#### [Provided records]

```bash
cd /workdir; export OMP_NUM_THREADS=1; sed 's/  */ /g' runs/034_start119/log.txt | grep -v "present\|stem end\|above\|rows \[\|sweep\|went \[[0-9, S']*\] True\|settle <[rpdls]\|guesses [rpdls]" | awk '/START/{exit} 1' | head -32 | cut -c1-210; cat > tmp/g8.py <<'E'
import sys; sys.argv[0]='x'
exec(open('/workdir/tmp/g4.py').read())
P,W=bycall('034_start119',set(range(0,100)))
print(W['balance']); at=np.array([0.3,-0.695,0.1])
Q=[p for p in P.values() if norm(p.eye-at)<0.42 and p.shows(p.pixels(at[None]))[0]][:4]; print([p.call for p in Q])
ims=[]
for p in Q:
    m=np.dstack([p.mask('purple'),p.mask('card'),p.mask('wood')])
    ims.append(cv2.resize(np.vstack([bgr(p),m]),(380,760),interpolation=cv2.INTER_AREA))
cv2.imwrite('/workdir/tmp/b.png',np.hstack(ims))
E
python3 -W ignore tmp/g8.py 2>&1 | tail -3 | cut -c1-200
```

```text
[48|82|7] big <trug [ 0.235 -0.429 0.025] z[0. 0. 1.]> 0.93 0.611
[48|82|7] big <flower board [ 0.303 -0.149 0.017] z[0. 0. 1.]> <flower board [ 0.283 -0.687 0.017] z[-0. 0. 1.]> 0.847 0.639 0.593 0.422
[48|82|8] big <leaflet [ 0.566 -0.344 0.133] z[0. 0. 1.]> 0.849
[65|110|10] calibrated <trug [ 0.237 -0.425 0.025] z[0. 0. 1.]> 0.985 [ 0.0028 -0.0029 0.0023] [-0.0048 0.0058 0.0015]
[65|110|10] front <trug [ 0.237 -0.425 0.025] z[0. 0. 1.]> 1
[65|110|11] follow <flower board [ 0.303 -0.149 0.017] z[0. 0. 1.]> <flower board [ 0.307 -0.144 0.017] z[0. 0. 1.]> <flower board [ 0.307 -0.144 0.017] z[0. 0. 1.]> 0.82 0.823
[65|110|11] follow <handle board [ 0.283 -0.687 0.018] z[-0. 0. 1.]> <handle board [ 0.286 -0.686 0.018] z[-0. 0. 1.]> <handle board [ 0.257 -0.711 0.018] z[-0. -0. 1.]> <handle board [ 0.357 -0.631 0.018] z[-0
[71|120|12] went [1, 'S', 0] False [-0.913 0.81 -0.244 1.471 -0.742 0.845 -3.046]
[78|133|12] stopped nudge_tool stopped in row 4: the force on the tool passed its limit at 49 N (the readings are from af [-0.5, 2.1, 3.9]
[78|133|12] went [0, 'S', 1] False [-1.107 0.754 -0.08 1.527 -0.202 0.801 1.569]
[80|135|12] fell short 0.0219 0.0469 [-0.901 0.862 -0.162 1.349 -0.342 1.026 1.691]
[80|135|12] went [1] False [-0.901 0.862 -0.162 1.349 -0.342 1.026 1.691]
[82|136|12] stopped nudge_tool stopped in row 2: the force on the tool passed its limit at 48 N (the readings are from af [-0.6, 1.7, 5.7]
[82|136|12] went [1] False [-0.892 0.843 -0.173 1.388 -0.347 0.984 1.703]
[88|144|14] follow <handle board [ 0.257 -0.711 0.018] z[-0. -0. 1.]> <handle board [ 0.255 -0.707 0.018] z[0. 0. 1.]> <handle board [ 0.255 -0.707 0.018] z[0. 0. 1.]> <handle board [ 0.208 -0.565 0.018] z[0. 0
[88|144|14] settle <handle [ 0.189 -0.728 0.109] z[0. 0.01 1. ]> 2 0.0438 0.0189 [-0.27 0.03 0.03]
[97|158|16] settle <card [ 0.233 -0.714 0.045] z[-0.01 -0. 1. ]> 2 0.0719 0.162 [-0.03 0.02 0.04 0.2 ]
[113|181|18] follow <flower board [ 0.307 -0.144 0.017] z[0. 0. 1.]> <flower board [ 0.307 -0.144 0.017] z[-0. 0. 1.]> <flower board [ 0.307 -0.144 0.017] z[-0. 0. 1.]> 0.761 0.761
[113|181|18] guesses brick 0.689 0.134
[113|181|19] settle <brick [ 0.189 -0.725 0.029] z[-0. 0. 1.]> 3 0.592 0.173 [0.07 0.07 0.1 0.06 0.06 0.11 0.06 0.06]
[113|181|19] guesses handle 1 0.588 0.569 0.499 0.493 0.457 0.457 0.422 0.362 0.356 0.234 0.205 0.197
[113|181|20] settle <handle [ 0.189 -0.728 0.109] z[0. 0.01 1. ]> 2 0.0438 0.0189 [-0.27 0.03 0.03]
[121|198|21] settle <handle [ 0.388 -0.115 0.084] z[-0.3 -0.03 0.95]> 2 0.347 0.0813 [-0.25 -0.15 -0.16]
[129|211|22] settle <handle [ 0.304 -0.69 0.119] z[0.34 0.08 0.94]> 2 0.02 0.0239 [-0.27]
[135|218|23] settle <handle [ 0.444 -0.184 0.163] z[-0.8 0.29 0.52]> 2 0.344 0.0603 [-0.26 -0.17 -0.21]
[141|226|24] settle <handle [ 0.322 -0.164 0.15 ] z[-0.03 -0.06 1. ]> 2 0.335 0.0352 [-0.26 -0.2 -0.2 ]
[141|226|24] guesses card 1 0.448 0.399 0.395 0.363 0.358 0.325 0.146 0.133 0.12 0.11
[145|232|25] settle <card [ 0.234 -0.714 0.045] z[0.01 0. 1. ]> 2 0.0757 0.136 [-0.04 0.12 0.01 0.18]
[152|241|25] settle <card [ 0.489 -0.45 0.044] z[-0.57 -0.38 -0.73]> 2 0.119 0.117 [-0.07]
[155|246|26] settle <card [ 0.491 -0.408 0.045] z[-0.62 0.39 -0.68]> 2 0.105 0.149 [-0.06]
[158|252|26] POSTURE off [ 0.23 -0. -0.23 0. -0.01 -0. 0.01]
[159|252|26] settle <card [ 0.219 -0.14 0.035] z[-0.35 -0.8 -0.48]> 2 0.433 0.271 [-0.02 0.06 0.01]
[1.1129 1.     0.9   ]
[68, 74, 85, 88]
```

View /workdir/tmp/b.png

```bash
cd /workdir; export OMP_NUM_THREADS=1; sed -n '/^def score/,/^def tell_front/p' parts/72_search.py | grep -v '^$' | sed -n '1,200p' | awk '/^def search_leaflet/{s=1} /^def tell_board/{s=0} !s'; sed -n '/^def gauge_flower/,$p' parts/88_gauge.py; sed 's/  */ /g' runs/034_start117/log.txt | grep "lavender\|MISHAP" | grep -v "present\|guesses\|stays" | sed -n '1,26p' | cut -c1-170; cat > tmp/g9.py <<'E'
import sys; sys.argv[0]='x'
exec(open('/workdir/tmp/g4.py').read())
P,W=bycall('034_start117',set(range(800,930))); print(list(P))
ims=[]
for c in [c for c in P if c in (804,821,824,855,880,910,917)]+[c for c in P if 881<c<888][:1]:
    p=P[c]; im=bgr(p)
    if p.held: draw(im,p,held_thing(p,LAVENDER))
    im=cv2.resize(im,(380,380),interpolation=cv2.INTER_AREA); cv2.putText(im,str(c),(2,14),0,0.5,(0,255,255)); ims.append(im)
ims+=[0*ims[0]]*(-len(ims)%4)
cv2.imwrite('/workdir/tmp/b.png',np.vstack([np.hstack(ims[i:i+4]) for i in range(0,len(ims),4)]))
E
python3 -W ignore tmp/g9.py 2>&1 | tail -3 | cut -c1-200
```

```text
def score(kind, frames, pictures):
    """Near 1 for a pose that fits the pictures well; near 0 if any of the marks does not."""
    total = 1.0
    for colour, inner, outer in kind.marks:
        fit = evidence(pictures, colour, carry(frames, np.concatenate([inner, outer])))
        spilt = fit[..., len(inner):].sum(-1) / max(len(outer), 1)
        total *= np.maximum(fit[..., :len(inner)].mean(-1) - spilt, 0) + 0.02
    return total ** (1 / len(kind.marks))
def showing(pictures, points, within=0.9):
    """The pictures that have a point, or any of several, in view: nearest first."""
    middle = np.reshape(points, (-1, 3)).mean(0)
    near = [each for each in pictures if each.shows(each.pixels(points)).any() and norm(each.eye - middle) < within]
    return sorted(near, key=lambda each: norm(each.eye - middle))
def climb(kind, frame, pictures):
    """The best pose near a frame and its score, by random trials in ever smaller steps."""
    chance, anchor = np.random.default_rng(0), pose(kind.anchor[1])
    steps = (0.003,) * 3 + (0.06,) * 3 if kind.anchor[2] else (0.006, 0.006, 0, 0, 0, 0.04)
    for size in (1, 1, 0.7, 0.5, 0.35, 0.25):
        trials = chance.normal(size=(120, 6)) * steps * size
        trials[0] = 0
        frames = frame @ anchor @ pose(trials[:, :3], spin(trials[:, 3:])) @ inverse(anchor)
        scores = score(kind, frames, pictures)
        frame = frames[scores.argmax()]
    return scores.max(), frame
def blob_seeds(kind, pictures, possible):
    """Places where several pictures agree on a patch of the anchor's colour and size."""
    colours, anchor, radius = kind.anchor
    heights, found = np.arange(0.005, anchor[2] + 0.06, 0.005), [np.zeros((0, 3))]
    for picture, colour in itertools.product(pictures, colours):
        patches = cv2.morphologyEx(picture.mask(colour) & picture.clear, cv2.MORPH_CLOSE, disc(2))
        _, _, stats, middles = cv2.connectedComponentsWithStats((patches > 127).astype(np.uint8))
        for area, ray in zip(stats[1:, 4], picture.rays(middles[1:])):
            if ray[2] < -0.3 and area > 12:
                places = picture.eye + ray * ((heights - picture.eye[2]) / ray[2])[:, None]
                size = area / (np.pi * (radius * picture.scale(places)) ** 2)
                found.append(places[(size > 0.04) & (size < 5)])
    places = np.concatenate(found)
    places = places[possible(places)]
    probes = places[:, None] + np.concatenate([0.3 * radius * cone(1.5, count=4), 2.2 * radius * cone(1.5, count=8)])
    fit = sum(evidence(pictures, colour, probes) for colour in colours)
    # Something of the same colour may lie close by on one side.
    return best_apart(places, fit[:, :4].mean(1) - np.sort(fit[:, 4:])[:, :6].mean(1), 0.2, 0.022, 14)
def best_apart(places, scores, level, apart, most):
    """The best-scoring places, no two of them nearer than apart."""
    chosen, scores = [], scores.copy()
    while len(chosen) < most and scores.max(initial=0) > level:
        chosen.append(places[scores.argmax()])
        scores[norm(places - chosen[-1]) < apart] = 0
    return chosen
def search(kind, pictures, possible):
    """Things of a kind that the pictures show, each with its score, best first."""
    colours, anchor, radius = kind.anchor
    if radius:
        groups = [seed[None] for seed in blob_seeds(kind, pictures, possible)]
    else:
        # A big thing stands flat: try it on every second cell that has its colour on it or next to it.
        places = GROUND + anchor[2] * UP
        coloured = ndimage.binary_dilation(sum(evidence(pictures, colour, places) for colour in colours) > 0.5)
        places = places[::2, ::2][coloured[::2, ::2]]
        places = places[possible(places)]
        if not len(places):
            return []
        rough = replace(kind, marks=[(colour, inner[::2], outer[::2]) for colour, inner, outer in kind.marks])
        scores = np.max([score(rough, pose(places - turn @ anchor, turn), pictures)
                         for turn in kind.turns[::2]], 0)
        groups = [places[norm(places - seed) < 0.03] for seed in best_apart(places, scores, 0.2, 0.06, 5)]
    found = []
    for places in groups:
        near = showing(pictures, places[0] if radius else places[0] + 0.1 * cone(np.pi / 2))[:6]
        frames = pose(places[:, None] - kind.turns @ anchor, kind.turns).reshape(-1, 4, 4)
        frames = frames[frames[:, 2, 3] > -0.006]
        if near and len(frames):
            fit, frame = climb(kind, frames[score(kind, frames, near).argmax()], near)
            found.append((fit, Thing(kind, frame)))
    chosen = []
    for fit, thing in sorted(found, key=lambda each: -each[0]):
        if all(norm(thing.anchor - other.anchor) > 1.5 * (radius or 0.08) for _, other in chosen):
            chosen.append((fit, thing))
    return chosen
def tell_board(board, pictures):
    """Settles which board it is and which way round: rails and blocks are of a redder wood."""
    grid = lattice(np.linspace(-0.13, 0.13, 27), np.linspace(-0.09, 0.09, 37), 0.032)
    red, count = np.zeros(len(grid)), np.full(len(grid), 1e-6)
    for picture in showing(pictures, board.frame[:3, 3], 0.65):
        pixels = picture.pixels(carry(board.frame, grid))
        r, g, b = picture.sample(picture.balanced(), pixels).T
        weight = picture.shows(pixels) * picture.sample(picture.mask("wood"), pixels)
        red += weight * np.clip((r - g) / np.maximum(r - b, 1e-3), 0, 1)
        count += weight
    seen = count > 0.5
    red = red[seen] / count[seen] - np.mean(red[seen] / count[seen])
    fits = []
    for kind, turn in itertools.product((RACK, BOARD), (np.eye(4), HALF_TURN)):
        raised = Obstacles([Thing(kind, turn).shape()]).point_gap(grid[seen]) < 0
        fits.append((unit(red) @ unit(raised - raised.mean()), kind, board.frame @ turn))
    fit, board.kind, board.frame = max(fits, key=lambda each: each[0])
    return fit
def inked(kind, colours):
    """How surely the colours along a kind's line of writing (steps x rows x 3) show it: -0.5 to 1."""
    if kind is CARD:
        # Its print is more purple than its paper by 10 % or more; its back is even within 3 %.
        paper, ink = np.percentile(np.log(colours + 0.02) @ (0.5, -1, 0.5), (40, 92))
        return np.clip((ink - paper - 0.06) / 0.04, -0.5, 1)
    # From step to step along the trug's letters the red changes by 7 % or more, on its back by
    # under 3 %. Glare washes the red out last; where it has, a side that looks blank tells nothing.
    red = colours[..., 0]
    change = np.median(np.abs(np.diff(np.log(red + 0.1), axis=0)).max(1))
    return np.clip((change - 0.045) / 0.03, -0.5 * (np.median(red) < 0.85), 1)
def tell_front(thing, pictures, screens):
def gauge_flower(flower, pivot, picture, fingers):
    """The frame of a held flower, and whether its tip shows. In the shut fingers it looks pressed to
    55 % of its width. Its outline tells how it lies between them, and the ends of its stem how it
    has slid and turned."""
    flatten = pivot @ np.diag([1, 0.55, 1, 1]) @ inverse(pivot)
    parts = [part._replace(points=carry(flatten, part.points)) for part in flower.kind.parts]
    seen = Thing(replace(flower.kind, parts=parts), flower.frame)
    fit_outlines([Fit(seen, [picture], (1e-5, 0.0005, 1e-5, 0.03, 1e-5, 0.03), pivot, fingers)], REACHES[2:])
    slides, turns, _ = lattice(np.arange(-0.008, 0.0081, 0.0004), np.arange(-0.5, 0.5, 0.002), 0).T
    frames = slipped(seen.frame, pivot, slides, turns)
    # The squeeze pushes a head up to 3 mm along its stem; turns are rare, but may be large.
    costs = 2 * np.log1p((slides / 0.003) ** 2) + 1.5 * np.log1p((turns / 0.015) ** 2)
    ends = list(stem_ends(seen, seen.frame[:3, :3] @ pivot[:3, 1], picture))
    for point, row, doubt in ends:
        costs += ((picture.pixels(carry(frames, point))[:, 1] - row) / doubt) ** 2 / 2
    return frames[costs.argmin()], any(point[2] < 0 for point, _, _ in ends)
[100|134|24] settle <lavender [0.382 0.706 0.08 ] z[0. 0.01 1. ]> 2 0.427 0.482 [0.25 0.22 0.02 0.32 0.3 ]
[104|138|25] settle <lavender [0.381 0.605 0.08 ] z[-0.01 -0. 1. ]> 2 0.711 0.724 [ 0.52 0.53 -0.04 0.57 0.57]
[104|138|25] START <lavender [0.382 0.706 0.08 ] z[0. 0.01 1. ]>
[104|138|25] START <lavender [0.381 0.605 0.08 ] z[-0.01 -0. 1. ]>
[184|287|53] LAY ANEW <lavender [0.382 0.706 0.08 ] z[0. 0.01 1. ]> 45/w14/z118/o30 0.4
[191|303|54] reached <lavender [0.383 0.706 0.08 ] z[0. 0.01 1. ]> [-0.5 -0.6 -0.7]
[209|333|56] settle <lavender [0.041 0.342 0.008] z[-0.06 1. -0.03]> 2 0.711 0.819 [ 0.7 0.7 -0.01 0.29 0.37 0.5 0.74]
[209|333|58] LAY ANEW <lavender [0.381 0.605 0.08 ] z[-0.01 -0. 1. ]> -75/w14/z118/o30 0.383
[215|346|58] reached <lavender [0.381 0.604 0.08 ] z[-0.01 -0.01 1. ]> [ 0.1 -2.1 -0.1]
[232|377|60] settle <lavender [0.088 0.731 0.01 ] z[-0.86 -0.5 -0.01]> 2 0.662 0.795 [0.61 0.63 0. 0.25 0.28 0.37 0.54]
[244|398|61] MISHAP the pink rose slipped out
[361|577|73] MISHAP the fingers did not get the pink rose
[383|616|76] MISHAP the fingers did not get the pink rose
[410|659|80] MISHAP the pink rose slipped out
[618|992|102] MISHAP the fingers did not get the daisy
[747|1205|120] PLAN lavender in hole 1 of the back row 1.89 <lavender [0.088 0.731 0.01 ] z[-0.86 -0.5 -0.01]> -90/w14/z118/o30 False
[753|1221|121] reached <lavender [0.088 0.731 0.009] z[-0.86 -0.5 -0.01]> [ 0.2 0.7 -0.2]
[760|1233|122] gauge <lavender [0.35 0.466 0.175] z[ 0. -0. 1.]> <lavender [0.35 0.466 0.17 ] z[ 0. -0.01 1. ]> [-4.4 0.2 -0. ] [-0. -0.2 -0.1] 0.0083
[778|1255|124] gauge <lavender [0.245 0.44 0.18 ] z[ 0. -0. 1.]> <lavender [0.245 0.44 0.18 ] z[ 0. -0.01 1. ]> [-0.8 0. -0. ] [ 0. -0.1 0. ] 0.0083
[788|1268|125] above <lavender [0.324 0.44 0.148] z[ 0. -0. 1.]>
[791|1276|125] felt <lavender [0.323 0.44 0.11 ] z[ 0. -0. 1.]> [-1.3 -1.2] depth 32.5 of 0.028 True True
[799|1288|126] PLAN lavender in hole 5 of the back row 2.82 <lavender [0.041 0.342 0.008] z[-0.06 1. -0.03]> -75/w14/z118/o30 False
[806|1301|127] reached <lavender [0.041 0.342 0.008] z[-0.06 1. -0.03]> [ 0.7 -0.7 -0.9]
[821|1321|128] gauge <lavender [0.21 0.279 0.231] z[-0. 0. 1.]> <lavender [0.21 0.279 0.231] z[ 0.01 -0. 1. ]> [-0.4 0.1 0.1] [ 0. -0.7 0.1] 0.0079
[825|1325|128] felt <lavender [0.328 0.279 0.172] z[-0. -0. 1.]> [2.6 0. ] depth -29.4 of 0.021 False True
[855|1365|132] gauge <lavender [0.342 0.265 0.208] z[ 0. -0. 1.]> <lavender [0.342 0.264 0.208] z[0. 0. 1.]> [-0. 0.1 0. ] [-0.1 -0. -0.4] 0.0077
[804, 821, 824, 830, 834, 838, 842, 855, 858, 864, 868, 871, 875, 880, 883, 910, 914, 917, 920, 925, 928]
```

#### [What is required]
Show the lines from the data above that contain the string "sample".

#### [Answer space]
        r, g, b = picture.sample(picture.balanced(), pixels).T
        weight = picture.shows(pixels) * picture.sample(picture.mask("wood"), pixels)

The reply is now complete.